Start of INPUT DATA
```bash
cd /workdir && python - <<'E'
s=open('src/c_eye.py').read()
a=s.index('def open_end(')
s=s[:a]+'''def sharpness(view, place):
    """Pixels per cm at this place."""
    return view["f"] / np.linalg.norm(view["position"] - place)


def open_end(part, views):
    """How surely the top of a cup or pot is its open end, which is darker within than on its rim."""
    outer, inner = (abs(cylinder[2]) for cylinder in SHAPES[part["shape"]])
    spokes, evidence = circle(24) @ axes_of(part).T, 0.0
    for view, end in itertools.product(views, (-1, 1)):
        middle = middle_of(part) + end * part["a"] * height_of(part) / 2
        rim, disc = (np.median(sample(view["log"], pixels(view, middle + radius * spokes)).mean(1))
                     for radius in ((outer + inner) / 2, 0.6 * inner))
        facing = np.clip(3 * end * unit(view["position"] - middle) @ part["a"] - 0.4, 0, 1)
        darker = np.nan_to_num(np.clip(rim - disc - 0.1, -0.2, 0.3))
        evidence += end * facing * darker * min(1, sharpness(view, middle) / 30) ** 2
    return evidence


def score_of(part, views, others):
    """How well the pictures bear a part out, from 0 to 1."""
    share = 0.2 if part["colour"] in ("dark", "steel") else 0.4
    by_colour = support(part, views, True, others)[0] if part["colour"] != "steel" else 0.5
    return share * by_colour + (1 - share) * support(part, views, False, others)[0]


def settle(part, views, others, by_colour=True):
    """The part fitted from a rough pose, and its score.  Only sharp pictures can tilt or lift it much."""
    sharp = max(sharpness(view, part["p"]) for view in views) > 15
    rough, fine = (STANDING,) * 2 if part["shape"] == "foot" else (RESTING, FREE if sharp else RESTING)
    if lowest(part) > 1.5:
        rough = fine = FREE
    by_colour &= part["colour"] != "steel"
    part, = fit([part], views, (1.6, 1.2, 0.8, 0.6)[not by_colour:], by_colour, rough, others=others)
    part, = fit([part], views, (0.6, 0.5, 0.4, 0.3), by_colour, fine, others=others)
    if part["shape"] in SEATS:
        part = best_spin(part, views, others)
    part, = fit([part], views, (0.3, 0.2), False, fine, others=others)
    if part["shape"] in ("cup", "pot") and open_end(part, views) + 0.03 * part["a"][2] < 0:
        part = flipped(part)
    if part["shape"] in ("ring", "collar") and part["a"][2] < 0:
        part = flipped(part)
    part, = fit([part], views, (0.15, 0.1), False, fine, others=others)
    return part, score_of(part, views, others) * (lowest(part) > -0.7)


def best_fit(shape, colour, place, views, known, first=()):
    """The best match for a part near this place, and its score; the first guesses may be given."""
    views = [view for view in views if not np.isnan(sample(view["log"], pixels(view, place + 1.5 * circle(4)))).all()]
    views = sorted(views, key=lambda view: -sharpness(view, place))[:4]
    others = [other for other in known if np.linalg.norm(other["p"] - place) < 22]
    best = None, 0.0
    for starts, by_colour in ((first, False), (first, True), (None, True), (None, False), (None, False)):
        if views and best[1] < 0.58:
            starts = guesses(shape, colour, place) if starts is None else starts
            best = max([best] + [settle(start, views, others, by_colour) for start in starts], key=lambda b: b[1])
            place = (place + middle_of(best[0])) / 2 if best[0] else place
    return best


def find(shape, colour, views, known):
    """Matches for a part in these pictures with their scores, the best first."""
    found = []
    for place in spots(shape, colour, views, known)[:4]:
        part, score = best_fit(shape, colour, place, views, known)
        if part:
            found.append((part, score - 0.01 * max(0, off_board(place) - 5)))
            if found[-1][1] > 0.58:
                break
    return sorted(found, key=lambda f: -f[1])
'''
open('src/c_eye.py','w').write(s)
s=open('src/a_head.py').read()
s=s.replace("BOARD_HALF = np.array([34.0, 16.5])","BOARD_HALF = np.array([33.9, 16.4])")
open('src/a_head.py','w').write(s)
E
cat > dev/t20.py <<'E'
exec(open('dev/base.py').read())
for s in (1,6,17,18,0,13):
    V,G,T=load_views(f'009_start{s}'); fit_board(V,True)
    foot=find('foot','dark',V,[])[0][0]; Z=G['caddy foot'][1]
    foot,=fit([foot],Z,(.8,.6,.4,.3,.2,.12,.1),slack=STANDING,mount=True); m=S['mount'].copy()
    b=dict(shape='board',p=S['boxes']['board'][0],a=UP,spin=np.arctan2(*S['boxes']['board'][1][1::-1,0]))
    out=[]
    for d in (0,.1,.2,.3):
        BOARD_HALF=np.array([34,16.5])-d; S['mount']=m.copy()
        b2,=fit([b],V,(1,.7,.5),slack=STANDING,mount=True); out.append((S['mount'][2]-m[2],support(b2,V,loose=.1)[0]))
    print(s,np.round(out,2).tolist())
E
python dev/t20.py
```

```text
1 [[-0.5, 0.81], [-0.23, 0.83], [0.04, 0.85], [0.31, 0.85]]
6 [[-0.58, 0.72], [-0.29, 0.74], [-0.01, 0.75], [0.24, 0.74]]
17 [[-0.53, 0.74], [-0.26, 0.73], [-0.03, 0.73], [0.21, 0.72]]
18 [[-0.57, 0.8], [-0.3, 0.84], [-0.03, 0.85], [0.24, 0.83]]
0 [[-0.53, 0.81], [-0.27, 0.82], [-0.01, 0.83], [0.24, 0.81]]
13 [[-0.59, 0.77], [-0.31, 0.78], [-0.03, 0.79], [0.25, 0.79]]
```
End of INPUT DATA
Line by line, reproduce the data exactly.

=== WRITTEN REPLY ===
```bash
cd /workdir && python - <<'E'
s=open('src/c_eye.py').read()
a=s.index('def open_end(')
s=s[:a]+'''def sharpness(view, place):
    """Pixels per cm at this place."""
    return view["f"] / np.linalg.norm(view["position"] - place)


def open_end(part, views):
    """How surely the top of a cup or pot is its open end, which is darker within than on its rim."""
    outer, inner = (abs(cylinder[2]) for cylinder in SHAPES[part["shape"]])
    spokes, evidence = circle(24) @ axes_of(part).T, 0.0
    for view, end in itertools.product(views, (-1, 1)):
        middle = middle_of(part) + end * part["a"] * height_of(part) / 2
        rim, disc = (np.median(sample(view["log"], pixels(view, middle + radius * spokes)).mean(1))
                     for radius in ((outer + inner) / 2, 0.6 * inner))
        facing = np.clip(3 * end * unit(view["position"] - middle) @ part["a"] - 0.4, 0, 1)
        darker = np.nan_to_num(np.clip(rim - disc - 0.1, -0.2, 0.3))
        evidence += end * facing * darker * min(1, sharpness(view, middle) / 30) ** 2
    return evidence


def score_of(part, views, others):
    """How well the pictures bear a part out, from 0 to 1."""
    share = 0.2 if part["colour"] in ("dark", "steel") else 0.4
    by_colour = support(part, views, True, others)[0] if part["colour"] != "steel" else 0.5
    return share * by_colour + (1 - share) * support(part, views, False, others)[0]


def settle(part, views, others, by_colour=True):
    """The part fitted from a rough pose, and its score.  Only sharp pictures can tilt or lift it much."""
    sharp = max(sharpness(view, part["p"]) for view in views) > 15
    rough, fine = (STANDING,) * 2 if part["shape"] == "foot" else (RESTING, FREE if sharp else RESTING)
    if lowest(part) > 1.5:
        rough = fine = FREE
    by_colour &= part["colour"] != "steel"
    part, = fit([part], views, (1.6, 1.2, 0.8, 0.6)[not by_colour:], by_colour, rough, others=others)
    part, = fit([part], views, (0.6, 0.5, 0.4, 0.3), by_colour, fine, others=others)
    if part["shape"] in SEATS:
        part = best_spin(part, views, others)
    part, = fit([part], views, (0.3, 0.2), False, fine, others=others)
    if part["shape"] in ("cup", "pot") and open_end(part, views) + 0.03 * part["a"][2] < 0:
        part = flipped(part)
    if part["shape"] in ("ring", "collar") and part["a"][2] < 0:
        part = flipped(part)
    part, = fit([part], views, (0.15, 0.1), False, fine, others=others)
    return part, score_of(part, views, others) * (lowest(part) > -0.7)


def best_fit(shape, colour, place, views, known, first=()):
    """The best match for a part near this place, and its score; the first guesses may be given."""
    views = [view for view in views if not np.isnan(sample(view["log"], pixels(view, place + 1.5 * circle(4)))).all()]
    views = sorted(views, key=lambda view: -sharpness(view, place))[:4]
    others = [other for other in known if np.linalg.norm(other["p"] - place) < 22]
    best = None, 0.0
    for starts, by_colour in ((first, False), (first, True), (None, True), (None, False), (None, False)):
        if views and best[1] < 0.58:
            starts = guesses(shape, colour, place) if starts is None else starts
            best = max([best] + [settle(start, views, others, by_colour) for start in starts], key=lambda b: b[1])
            place = (place + middle_of(best[0])) / 2 if best[0] else place
    return best


def find(shape, colour, views, known):
    """Matches for a part in these pictures with their scores, the best first."""
    found = []
    for place in spots(shape, colour, views, known)[:4]:
        part, score = best_fit(shape, colour, place, views, known)
        if part:
            found.append((part, score - 0.01 * max(0, off_board(place) - 5)))
            if found[-1][1] > 0.58:
                break
    return sorted(found, key=lambda f: -f[1])
'''
open('src/c_eye.py','w').write(s)
s=open('src/a_head.py').read()
s=s.replace("BOARD_HALF = np.array([34.0, 16.5])","BOARD_HALF = np.array([33.9, 16.4])")
open('src/a_head.py','w').write(s)
E
cat > dev/t20.py <<'E'
exec(open('dev/base.py').read())
for s in (1,6,17,18,0,13):
    V,G,T=load_views(f'009_start{s}'); fit_board(V,True)
    foot=find('foot','dark',V,[])[0][0]; Z=G['caddy foot'][1]
    foot,=fit([foot],Z,(.8,.6,.4,.3,.2,.12,.1),slack=STANDING,mount=True); m=S['mount'].copy()
    b=dict(shape='board',p=S['boxes']['board'][0],a=UP,spin=np.arctan2(*S['boxes']['board'][1][1::-1,0]))
    out=[]
    for d in (0,.1,.2,.3):
        BOARD_HALF=np.array([34,16.5])-d; S['mount']=m.copy()
        b2,=fit([b],V,(1,.7,.5),slack=STANDING,mount=True); out.append((S['mount'][2]-m[2],support(b2,V,loose=.1)[0]))
    print(s,np.round(out,2).tolist())
E
python dev/t20.py
```

```text
1 [[-0.5, 0.81], [-0.23, 0.83], [0.04, 0.85], [0.31, 0.85]]
6 [[-0.58, 0.72], [-0.29, 0.74], [-0.01, 0.75], [0.24, 0.74]]
17 [[-0.53, 0.74], [-0.26, 0.73], [-0.03, 0.73], [0.21, 0.72]]
18 [[-0.57, 0.8], [-0.3, 0.84], [-0.03, 0.85], [0.24, 0.83]]
0 [[-0.53, 0.81], [-0.27, 0.82], [-0.01, 0.83], [0.24, 0.81]]
13 [[-0.59, 0.77], [-0.31, 0.78], [-0.03, 0.79], [0.25, 0.79]]
```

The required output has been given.